Thursday, May 29, 2014

Fairytales, lies, and all the other bs we tell our kids... when is a good time to come clean?

Mom. Are you the tooth fairy?
Why did you find my stash of baby teeth? (long period of silence) Kidding. Aidan clearly I am kidding. Why would you ask that?
I don't know. When I swallowed my tooth that one time I still got money even though I didn't leave it under my pillow.
Well I don't think the pillow thing is a formal rule. It just makes it easier for the fairy to find.
And then there was that time I got 20$ under my pillow but she didn't take my tooth.

I searched for that damn tooth. It wasn't there. I swear.

Yeah the money isn't in exchange for teeth.

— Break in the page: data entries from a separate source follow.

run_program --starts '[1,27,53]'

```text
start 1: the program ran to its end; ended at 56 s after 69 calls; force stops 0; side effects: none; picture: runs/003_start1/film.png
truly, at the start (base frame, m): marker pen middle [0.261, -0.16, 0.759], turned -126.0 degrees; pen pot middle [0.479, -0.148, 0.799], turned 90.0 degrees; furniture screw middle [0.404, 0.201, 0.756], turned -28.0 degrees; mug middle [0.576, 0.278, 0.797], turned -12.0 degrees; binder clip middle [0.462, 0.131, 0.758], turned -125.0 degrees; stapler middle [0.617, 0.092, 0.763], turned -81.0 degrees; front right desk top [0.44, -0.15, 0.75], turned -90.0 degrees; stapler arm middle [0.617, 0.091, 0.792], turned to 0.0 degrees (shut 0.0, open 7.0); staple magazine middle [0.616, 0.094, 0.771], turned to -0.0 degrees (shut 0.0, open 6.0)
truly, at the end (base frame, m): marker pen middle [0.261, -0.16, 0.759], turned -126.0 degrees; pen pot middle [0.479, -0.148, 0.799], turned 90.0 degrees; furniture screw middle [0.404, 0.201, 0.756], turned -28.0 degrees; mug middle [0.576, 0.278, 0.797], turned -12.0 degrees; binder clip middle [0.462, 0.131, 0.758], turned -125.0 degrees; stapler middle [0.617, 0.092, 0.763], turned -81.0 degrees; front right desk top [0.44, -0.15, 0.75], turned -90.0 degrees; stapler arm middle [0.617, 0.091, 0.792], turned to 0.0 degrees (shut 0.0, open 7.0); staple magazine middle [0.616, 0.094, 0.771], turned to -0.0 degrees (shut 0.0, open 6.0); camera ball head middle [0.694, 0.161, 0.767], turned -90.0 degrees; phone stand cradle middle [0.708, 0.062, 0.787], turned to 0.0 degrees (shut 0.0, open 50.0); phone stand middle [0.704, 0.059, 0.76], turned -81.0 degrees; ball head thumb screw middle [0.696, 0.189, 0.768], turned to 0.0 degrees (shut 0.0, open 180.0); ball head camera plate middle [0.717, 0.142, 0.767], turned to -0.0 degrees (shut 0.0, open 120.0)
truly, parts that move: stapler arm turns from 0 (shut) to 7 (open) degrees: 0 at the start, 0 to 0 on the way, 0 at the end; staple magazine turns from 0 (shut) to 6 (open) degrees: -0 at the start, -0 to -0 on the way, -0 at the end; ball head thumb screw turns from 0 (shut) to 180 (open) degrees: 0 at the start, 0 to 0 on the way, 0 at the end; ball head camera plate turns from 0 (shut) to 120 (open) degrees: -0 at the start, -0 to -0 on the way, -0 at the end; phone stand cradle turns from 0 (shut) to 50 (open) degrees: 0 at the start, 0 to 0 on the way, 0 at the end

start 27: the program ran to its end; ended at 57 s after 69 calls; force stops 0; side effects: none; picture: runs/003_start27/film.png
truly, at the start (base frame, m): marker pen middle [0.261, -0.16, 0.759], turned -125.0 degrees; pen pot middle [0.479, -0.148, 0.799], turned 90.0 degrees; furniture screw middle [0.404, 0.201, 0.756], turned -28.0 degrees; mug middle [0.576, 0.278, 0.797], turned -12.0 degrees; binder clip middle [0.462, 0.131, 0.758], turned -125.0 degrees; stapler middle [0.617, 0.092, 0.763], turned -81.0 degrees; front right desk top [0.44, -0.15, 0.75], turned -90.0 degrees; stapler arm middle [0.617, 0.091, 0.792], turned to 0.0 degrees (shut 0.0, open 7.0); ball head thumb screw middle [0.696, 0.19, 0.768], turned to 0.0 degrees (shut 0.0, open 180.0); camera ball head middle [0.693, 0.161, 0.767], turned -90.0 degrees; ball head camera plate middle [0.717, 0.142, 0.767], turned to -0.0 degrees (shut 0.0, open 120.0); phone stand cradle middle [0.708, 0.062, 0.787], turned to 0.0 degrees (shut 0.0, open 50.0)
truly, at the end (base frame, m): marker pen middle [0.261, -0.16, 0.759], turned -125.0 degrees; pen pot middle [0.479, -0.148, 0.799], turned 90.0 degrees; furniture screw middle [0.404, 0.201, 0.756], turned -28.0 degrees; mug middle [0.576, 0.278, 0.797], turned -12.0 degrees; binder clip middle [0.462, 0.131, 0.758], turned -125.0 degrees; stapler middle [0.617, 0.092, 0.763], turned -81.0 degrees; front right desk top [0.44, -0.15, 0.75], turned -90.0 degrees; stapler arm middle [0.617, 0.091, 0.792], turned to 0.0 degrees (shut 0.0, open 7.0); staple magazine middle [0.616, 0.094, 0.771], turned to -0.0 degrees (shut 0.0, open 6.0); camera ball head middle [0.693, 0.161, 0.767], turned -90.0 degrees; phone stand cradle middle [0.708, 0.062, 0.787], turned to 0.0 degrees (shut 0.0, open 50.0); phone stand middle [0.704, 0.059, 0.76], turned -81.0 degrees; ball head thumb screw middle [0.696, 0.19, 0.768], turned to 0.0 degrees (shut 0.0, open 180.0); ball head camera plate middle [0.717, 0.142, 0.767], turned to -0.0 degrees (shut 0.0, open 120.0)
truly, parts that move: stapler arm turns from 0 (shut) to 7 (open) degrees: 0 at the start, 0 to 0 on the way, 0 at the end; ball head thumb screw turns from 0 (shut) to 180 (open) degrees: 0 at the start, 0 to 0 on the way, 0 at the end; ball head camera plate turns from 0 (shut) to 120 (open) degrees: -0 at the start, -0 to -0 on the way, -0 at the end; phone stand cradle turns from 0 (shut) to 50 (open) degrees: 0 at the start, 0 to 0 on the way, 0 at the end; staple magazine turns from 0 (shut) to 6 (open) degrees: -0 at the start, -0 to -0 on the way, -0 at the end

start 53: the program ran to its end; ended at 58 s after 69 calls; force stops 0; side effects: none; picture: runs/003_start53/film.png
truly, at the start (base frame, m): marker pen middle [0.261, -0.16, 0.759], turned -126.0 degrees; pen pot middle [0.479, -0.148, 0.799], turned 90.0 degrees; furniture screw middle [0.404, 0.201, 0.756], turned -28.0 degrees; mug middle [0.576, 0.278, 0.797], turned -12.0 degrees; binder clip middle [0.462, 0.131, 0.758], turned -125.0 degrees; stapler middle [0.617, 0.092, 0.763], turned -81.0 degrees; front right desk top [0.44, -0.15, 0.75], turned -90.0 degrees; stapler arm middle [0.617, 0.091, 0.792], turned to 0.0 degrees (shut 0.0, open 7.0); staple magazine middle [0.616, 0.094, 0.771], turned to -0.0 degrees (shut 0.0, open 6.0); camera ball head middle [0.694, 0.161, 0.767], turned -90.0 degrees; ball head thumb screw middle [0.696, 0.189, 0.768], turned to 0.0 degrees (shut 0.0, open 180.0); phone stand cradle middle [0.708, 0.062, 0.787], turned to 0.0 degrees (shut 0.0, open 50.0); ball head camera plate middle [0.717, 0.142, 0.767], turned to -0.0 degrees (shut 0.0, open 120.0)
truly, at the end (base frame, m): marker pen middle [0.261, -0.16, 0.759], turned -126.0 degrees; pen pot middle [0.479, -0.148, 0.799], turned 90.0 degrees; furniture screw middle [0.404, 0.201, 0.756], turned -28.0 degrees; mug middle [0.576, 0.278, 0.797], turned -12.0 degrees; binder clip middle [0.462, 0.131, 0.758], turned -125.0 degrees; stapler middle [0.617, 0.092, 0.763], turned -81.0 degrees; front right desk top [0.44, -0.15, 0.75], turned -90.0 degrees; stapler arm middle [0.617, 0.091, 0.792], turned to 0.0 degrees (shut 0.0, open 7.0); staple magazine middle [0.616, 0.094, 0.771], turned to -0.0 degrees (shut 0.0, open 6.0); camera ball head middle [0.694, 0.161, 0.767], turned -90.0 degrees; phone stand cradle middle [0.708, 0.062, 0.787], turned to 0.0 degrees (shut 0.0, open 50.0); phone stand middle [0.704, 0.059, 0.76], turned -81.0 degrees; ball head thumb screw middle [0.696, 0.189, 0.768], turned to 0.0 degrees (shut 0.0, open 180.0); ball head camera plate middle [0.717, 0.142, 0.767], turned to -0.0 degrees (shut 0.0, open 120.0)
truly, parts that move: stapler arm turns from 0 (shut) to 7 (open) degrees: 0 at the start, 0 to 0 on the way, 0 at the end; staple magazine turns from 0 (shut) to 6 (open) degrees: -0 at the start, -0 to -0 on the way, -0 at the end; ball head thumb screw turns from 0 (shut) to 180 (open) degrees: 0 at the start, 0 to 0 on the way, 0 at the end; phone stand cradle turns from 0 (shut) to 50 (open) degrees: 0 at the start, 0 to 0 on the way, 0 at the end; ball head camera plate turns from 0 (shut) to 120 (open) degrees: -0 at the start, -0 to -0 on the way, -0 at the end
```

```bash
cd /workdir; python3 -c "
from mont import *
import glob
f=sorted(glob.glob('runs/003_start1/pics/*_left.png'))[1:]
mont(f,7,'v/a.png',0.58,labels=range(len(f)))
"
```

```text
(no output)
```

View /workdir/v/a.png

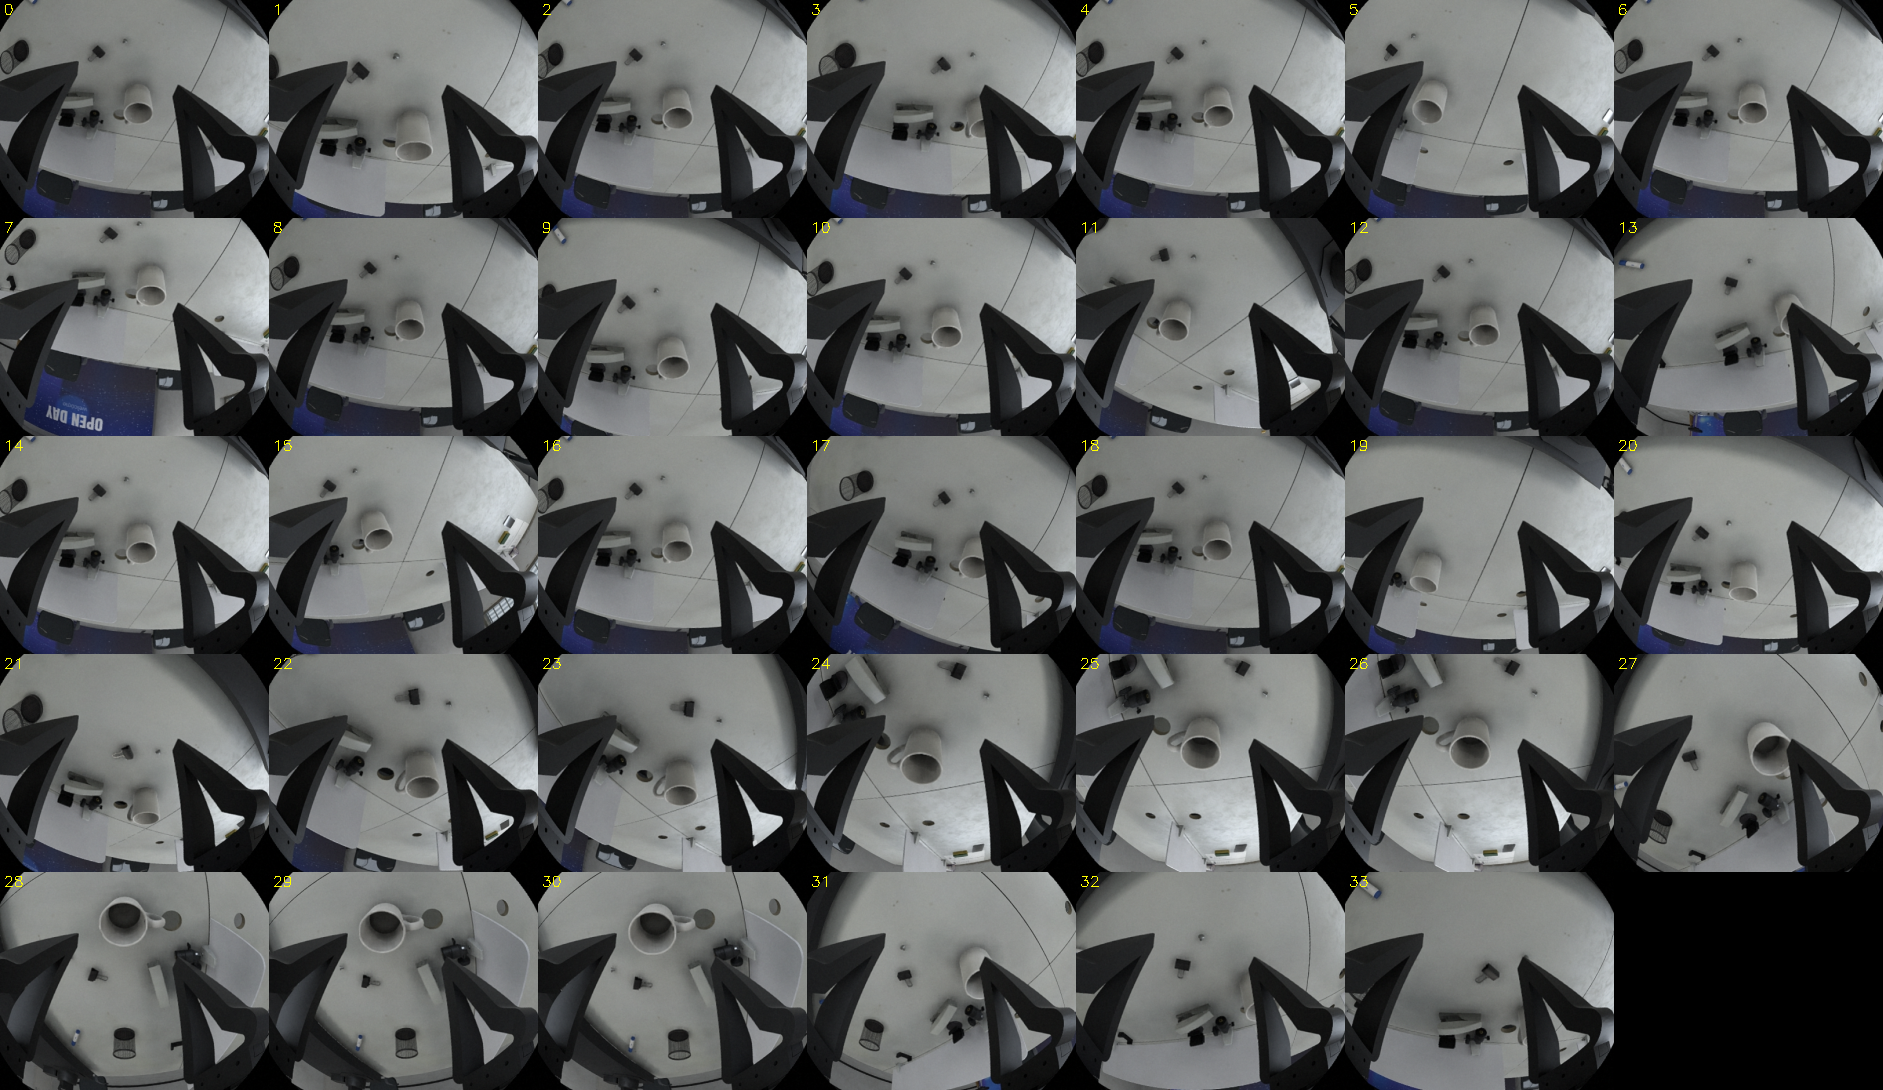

It's more like a reward for losing them.

I already know what's coming next and he may have me. I just might have to tell the truth.

Well this is really why I think you are the tooth fairy or lying about that there is one. That tooth that came out last night before I went to bed I put under my pillow. The tooth is gone this morning but I didn't get any money. I got an oreo.... with the cream licked out of it.

Think quick. Think quick. There is no reasonable explanation for this. I am a totally shitty tooth fairy.

Ummmmm. Maybe it's like Santa. Ya know like when you used to leave cookies for Santa.
What?! That doesn't even make any sense. I. LEAVE. THE COOKIES. FOR SANTA. He doesn't leave them for me.

Oh right. (Shit) You got me. I'm the tooth fairy.
Oh my GOD MOM!!!! Why do you lie to me?!
Okay. I'm sorry I am not the tooth fairy.
WHAT?! YOUR NOT?! I MEANT WHY DID YOU LIE ABOUT THAT IT WASN'T YOU?! YOUR NOT THE TOOTH FAIRY EITHER?!

Oh god I am so confused. I have no idea what this child wants to hear at this point. The truth is I had no money on me. Like nothing. I meant to run to the atm but forgot by the time everyone finally went to bed. Then I went to bed. I woke up at 3am to pee and while stumbling around the bathroom with no glasses I knocked over the tooth brush holder which reminded me about the tooth. I went downstairs to look for something to put under his pillow (with out my glasses). I couldn't find anything. Mainly cause I couldn't see a thing. In fact Aidan is lucky I didn't break my neck walking blindly down the stairs scrambling to find a present from the tooth fairy. Why oreos seemed like a good idea I don't even know other than that it was 3 am and anything seemed like a good choice. There was only one left. Seark likes to lick the cream out and put them back. I didn't even think to check it. I mean really when your leaving an oreo under your child's pillow at 3 am your not thinking at all. In fact I forgot all about until this moment.

MOM. MOM. MOM!!!! SO WHAT IS THE TRUTH???The truth is.... your brother stole your money and thought it was funny to replace it with an oreo that he licked the cream out of.
Really?
Yup. It was only a joke. Seark had no idea you would be upset, so don't say anything to him we don't want to hurt his feelings. When daddy gets home he will give you $20 to make up for what Seark took.

Did I really just do that? Why am I perpetuating this lie?! If there was ever a time to come clean it would have been now! Why did I blow my chance to hang up my creepy tooth fairy wings?! And a fairy that collects teeth from children... Really?! How has that not been made into a horror movie yet?

I normally tell my kids the truth. about EVERYTHING. Even the things that they wish they hadn't asked after they hear the truth. Like that babies come out of vaginas. I mean if there is any ugly truth to hide that would be it. I don't even want to know about that and one came out of mine.

So why lie? And not even so much the ridiculous one that I just fed him. I mean why lie at all? Why did I ever tell him that there was a tooth fairy? I didn't even hesitate to tell him about the tooth fairy when his first tooth fell out. I was excited to leave the money under his pillow and see the surprise and delight on his face in the morning when he found that indeed money was left there. Obviously the excitement wore off after he lost tooth after tooth after tooth. Besides $20 a tooth is a bit costly when they are falling out one after another at the rate they are. I had an easier time confirming that Santa wasn't real. (stay tuned for part II of "Fairytales, lies, and all the other bs we tell our kids" if you want to know the Santa isn't real story) Maybe it is the flack I caught for that one that has me so hesitant to fess up about the tooth fairy. Part of me thinks that Aidan may just be messing with me. After all I just assumed all the fairytale characters went out the window with Santa. I guess not.

I think the initial lie comes from some weird passing down of traditions. I know it wasn't even a conscious thought for me. I clearly remember him losing his first tooth. He was so upset about. I immediately with out thought started telling him about how exciting it was because the tooth fairy was going to come and leave him something special as if I believed in her too. And maybe that is it right there. Your kids bring you right back to your childhood and if only for brief moments you remember what it is like to believe in something again and you want them to have that too.